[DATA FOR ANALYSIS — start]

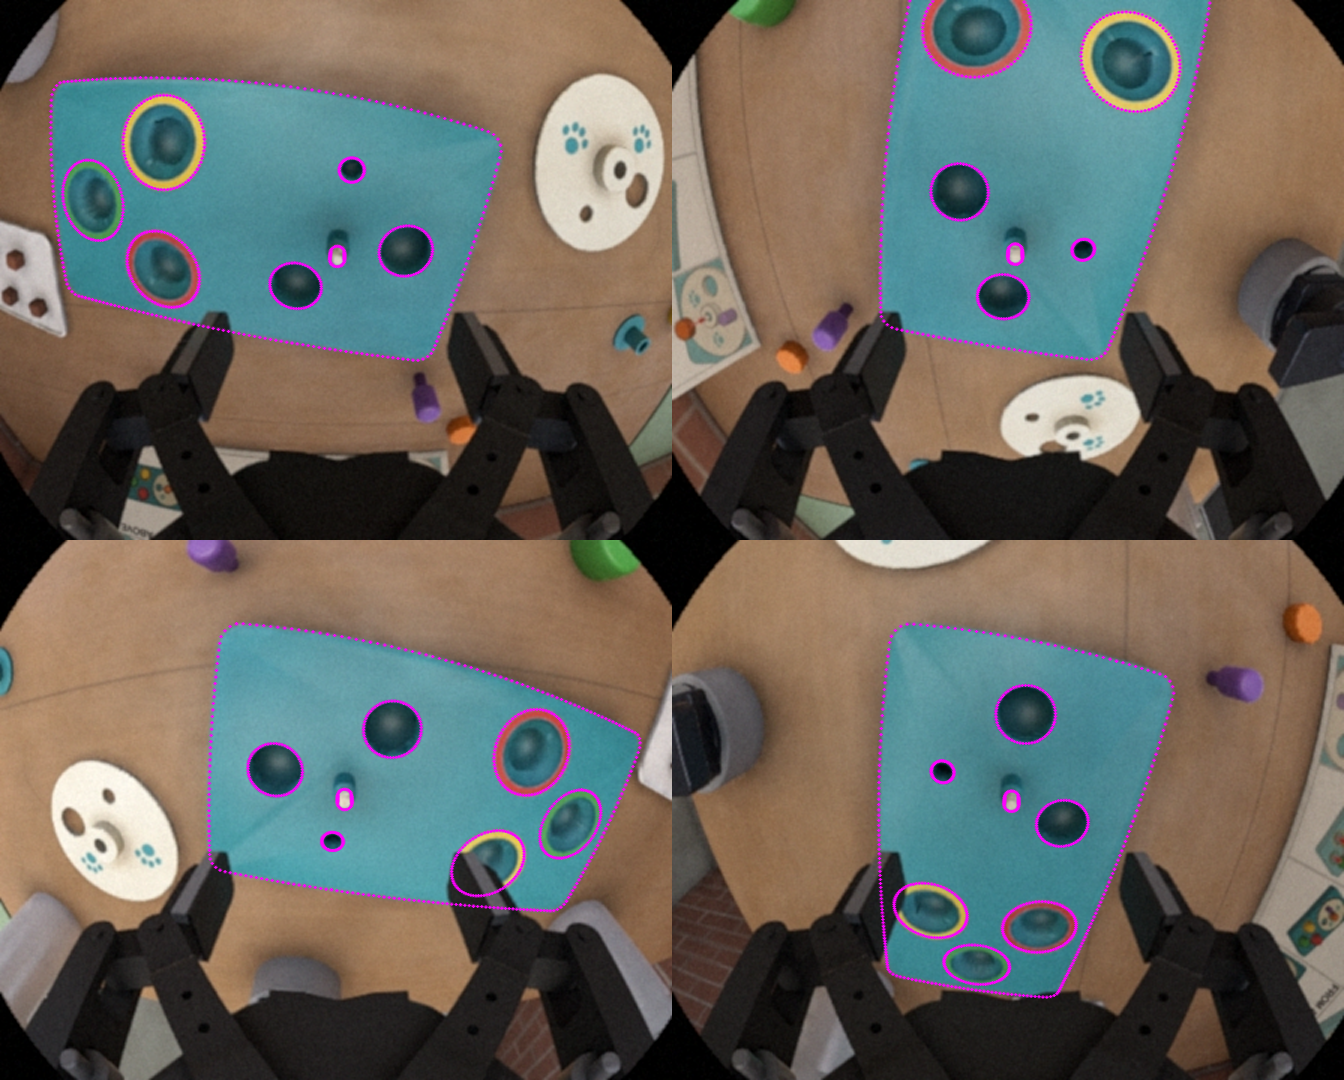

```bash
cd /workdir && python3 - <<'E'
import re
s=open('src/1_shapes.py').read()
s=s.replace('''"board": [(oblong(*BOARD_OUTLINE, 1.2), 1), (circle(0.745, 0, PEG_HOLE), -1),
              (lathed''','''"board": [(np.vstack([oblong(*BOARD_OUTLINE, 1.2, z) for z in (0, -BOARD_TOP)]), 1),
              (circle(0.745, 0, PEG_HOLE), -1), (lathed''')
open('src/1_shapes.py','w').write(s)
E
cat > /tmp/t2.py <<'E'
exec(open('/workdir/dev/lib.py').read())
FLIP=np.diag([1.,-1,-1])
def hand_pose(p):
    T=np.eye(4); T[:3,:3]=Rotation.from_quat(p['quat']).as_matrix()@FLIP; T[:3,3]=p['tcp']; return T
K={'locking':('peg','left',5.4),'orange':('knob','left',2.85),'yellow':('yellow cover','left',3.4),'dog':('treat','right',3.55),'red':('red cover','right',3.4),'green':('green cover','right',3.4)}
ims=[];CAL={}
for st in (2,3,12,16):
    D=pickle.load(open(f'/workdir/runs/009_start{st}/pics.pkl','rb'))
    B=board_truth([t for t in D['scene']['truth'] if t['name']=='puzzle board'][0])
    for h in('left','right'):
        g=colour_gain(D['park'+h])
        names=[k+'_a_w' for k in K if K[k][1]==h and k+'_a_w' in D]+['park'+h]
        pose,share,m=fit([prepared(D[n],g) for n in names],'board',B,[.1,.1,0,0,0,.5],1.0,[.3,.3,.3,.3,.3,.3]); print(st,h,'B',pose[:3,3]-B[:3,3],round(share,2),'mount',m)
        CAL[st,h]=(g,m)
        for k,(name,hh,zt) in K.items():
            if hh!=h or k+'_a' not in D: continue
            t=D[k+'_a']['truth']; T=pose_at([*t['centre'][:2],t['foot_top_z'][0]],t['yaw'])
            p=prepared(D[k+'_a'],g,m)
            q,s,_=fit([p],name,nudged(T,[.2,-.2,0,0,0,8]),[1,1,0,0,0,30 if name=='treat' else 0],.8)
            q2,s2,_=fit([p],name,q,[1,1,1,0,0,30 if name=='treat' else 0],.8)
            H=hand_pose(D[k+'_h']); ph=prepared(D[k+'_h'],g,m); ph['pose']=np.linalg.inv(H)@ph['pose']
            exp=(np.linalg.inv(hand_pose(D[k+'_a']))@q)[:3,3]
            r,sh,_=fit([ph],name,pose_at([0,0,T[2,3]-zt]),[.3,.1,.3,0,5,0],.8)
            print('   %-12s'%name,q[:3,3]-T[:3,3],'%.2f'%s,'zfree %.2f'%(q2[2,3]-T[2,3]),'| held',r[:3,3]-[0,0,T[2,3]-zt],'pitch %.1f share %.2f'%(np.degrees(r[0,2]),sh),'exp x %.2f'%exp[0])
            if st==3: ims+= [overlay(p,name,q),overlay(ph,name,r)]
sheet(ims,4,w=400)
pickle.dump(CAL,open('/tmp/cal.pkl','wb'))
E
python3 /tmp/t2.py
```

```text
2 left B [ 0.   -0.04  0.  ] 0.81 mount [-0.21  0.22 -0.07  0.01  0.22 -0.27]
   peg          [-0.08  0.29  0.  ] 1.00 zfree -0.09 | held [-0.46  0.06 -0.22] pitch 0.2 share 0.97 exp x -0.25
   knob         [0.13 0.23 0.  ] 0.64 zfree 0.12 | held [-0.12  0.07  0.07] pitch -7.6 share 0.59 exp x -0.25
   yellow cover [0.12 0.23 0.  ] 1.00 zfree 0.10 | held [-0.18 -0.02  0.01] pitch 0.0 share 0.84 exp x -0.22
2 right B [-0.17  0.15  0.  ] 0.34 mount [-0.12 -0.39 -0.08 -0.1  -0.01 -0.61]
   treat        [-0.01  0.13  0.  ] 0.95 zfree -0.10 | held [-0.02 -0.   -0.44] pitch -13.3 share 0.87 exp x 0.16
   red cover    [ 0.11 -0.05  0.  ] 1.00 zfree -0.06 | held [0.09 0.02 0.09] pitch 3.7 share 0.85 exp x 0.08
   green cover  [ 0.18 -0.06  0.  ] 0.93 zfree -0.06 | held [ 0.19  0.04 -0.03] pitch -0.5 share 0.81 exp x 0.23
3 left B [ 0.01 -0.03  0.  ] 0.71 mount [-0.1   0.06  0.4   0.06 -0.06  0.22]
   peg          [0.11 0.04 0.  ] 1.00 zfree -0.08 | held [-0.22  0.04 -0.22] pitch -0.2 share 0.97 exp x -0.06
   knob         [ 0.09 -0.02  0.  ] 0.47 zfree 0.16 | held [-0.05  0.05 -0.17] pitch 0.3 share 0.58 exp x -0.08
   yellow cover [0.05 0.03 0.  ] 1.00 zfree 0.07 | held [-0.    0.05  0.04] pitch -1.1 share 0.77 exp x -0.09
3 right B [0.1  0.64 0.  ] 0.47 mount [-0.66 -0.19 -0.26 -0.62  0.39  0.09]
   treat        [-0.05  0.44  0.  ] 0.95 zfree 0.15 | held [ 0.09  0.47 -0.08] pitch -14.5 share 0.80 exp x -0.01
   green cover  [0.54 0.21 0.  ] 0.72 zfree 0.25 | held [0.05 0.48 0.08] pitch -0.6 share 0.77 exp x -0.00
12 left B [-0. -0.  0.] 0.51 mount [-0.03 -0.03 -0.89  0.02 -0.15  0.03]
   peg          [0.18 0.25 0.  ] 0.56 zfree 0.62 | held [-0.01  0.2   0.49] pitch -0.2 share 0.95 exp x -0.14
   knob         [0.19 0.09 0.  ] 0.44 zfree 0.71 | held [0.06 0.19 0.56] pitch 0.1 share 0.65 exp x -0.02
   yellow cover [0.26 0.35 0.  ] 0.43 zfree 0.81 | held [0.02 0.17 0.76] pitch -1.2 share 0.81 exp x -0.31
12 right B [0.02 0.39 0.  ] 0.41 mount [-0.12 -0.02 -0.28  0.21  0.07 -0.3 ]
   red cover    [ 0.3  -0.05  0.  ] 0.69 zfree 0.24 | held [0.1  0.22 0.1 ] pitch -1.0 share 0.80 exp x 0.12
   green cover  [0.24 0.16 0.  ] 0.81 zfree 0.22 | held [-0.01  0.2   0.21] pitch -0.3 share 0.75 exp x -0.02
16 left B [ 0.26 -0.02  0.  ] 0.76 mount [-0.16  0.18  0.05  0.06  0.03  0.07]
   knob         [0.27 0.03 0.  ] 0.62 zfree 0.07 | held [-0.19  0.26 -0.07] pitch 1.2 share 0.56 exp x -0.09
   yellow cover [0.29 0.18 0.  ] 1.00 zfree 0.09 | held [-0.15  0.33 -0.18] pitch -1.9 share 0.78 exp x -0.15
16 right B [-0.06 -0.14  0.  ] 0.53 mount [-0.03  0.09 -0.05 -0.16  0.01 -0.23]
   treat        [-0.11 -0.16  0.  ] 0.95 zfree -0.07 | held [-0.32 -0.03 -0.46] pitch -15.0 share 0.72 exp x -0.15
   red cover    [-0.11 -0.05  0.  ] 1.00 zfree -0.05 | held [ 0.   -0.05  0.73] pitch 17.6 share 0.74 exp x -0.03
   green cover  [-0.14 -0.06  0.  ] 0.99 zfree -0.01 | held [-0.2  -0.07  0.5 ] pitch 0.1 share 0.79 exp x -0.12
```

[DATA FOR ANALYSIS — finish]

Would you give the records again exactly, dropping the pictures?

```bash
cd /workdir && python3 - <<'E'
import re
s=open('src/1_shapes.py').read()
s=s.replace('''"board": [(oblong(*BOARD_OUTLINE, 1.2), 1), (circle(0.745, 0, PEG_HOLE), -1),
              (lathed''','''"board": [(np.vstack([oblong(*BOARD_OUTLINE, 1.2, z) for z in (0, -BOARD_TOP)]), 1),
              (circle(0.745, 0, PEG_HOLE), -1), (lathed''')
open('src/1_shapes.py','w').write(s)
E
cat > /tmp/t2.py <<'E'
exec(open('/workdir/dev/lib.py').read())
FLIP=np.diag([1.,-1,-1])
def hand_pose(p):
    T=np.eye(4); T[:3,:3]=Rotation.from_quat(p['quat']).as_matrix()@FLIP; T[:3,3]=p['tcp']; return T
K={'locking':('peg','left',5.4),'orange':('knob','left',2.85),'yellow':('yellow cover','left',3.4),'dog':('treat','right',3.55),'red':('red cover','right',3.4),'green':('green cover','right',3.4)}
ims=[];CAL={}
for st in (2,3,12,16):
    D=pickle.load(open(f'/workdir/runs/009_start{st}/pics.pkl','rb'))
    B=board_truth([t for t in D['scene']['truth'] if t['name']=='puzzle board'][0])
    for h in('left','right'):
        g=colour_gain(D['park'+h])
        names=[k+'_a_w' for k in K if K[k][1]==h and k+'_a_w' in D]+['park'+h]
        pose,share,m=fit([prepared(D[n],g) for n in names],'board',B,[.1,.1,0,0,0,.5],1.0,[.3,.3,.3,.3,.3,.3]); print(st,h,'B',pose[:3,3]-B[:3,3],round(share,2),'mount',m)
        CAL[st,h]=(g,m)
        for k,(name,hh,zt) in K.items():
            if hh!=h or k+'_a' not in D: continue
            t=D[k+'_a']['truth']; T=pose_at([*t['centre'][:2],t['foot_top_z'][0]],t['yaw'])
            p=prepared(D[k+'_a'],g,m)
            q,s,_=fit([p],name,nudged(T,[.2,-.2,0,0,0,8]),[1,1,0,0,0,30 if name=='treat' else 0],.8)
            q2,s2,_=fit([p],name,q,[1,1,1,0,0,30 if name=='treat' else 0],.8)
            H=hand_pose(D[k+'_h']); ph=prepared(D[k+'_h'],g,m); ph['pose']=np.linalg.inv(H)@ph['pose']
            exp=(np.linalg.inv(hand_pose(D[k+'_a']))@q)[:3,3]
            r,sh,_=fit([ph],name,pose_at([0,0,T[2,3]-zt]),[.3,.1,.3,0,5,0],.8)
            print('   %-12s'%name,q[:3,3]-T[:3,3],'%.2f'%s,'zfree %.2f'%(q2[2,3]-T[2,3]),'| held',r[:3,3]-[0,0,T[2,3]-zt],'pitch %.1f share %.2f'%(np.degrees(r[0,2]),sh),'exp x %.2f'%exp[0])
            if st==3: ims+= [overlay(p,name,q),overlay(ph,name,r)]
sheet(ims,4,w=400)
pickle.dump(CAL,open('/tmp/cal.pkl','wb'))
E
python3 /tmp/t2.py
```

```text
2 left B [ 0.   -0.04  0.  ] 0.81 mount [-0.21  0.22 -0.07  0.01  0.22 -0.27]
   peg          [-0.08  0.29  0.  ] 1.00 zfree -0.09 | held [-0.46  0.06 -0.22] pitch 0.2 share 0.97 exp x -0.25
   knob         [0.13 0.23 0.  ] 0.64 zfree 0.12 | held [-0.12  0.07  0.07] pitch -7.6 share 0.59 exp x -0.25
   yellow cover [0.12 0.23 0.  ] 1.00 zfree 0.10 | held [-0.18 -0.02  0.01] pitch 0.0 share 0.84 exp x -0.22
2 right B [-0.17  0.15  0.  ] 0.34 mount [-0.12 -0.39 -0.08 -0.1  -0.01 -0.61]
   treat        [-0.01  0.13  0.  ] 0.95 zfree -0.10 | held [-0.02 -0.   -0.44] pitch -13.3 share 0.87 exp x 0.16
   red cover    [ 0.11 -0.05  0.  ] 1.00 zfree -0.06 | held [0.09 0.02 0.09] pitch 3.7 share 0.85 exp x 0.08
   green cover  [ 0.18 -0.06  0.  ] 0.93 zfree -0.06 | held [ 0.19  0.04 -0.03] pitch -0.5 share 0.81 exp x 0.23
3 left B [ 0.01 -0.03  0.  ] 0.71 mount [-0.1   0.06  0.4   0.06 -0.06  0.22]
   peg          [0.11 0.04 0.  ] 1.00 zfree -0.08 | held [-0.22  0.04 -0.22] pitch -0.2 share 0.97 exp x -0.06
   knob         [ 0.09 -0.02  0.  ] 0.47 zfree 0.16 | held [-0.05  0.05 -0.17] pitch 0.3 share 0.58 exp x -0.08
   yellow cover [0.05 0.03 0.  ] 1.00 zfree 0.07 | held [-0.    0.05  0.04] pitch -1.1 share 0.77 exp x -0.09
3 right B [0.1  0.64 0.  ] 0.47 mount [-0.66 -0.19 -0.26 -0.62  0.39  0.09]
   treat        [-0.05  0.44  0.  ] 0.95 zfree 0.15 | held [ 0.09  0.47 -0.08] pitch -14.5 share 0.80 exp x -0.01
   green cover  [0.54 0.21 0.  ] 0.72 zfree 0.25 | held [0.05 0.48 0.08] pitch -0.6 share 0.77 exp x -0.00
12 left B [-0. -0.  0.] 0.51 mount [-0.03 -0.03 -0.89  0.02 -0.15  0.03]
   peg          [0.18 0.25 0.  ] 0.56 zfree 0.62 | held [-0.01  0.2   0.49] pitch -0.2 share 0.95 exp x -0.14
   knob         [0.19 0.09 0.  ] 0.44 zfree 0.71 | held [0.06 0.19 0.56] pitch 0.1 share 0.65 exp x -0.02
   yellow cover [0.26 0.35 0.  ] 0.43 zfree 0.81 | held [0.02 0.17 0.76] pitch -1.2 share 0.81 exp x -0.31
12 right B [0.02 0.39 0.  ] 0.41 mount [-0.12 -0.02 -0.28  0.21  0.07 -0.3 ]
   red cover    [ 0.3  -0.05  0.  ] 0.69 zfree 0.24 | held [0.1  0.22 0.1 ] pitch -1.0 share 0.80 exp x 0.12
   green cover  [0.24 0.16 0.  ] 0.81 zfree 0.22 | held [-0.01  0.2   0.21] pitch -0.3 share 0.75 exp x -0.02
16 left B [ 0.26 -0.02  0.  ] 0.76 mount [-0.16  0.18  0.05  0.06  0.03  0.07]
   knob         [0.27 0.03 0.  ] 0.62 zfree 0.07 | held [-0.19  0.26 -0.07] pitch 1.2 share 0.56 exp x -0.09
   yellow cover [0.29 0.18 0.  ] 1.00 zfree 0.09 | held [-0.15  0.33 -0.18] pitch -1.9 share 0.78 exp x -0.15
16 right B [-0.06 -0.14  0.  ] 0.53 mount [-0.03  0.09 -0.05 -0.16  0.01 -0.23]
   treat        [-0.11 -0.16  0.  ] 0.95 zfree -0.07 | held [-0.32 -0.03 -0.46] pitch -15.0 share 0.72 exp x -0.15
   red cover    [-0.11 -0.05  0.  ] 1.00 zfree -0.05 | held [ 0.   -0.05  0.73] pitch 17.6 share 0.74 exp x -0.03
   green cover  [-0.14 -0.06  0.  ] 0.99 zfree -0.01 | held [-0.2  -0.07  0.5 ] pitch 0.1 share 0.79 exp x -0.12
```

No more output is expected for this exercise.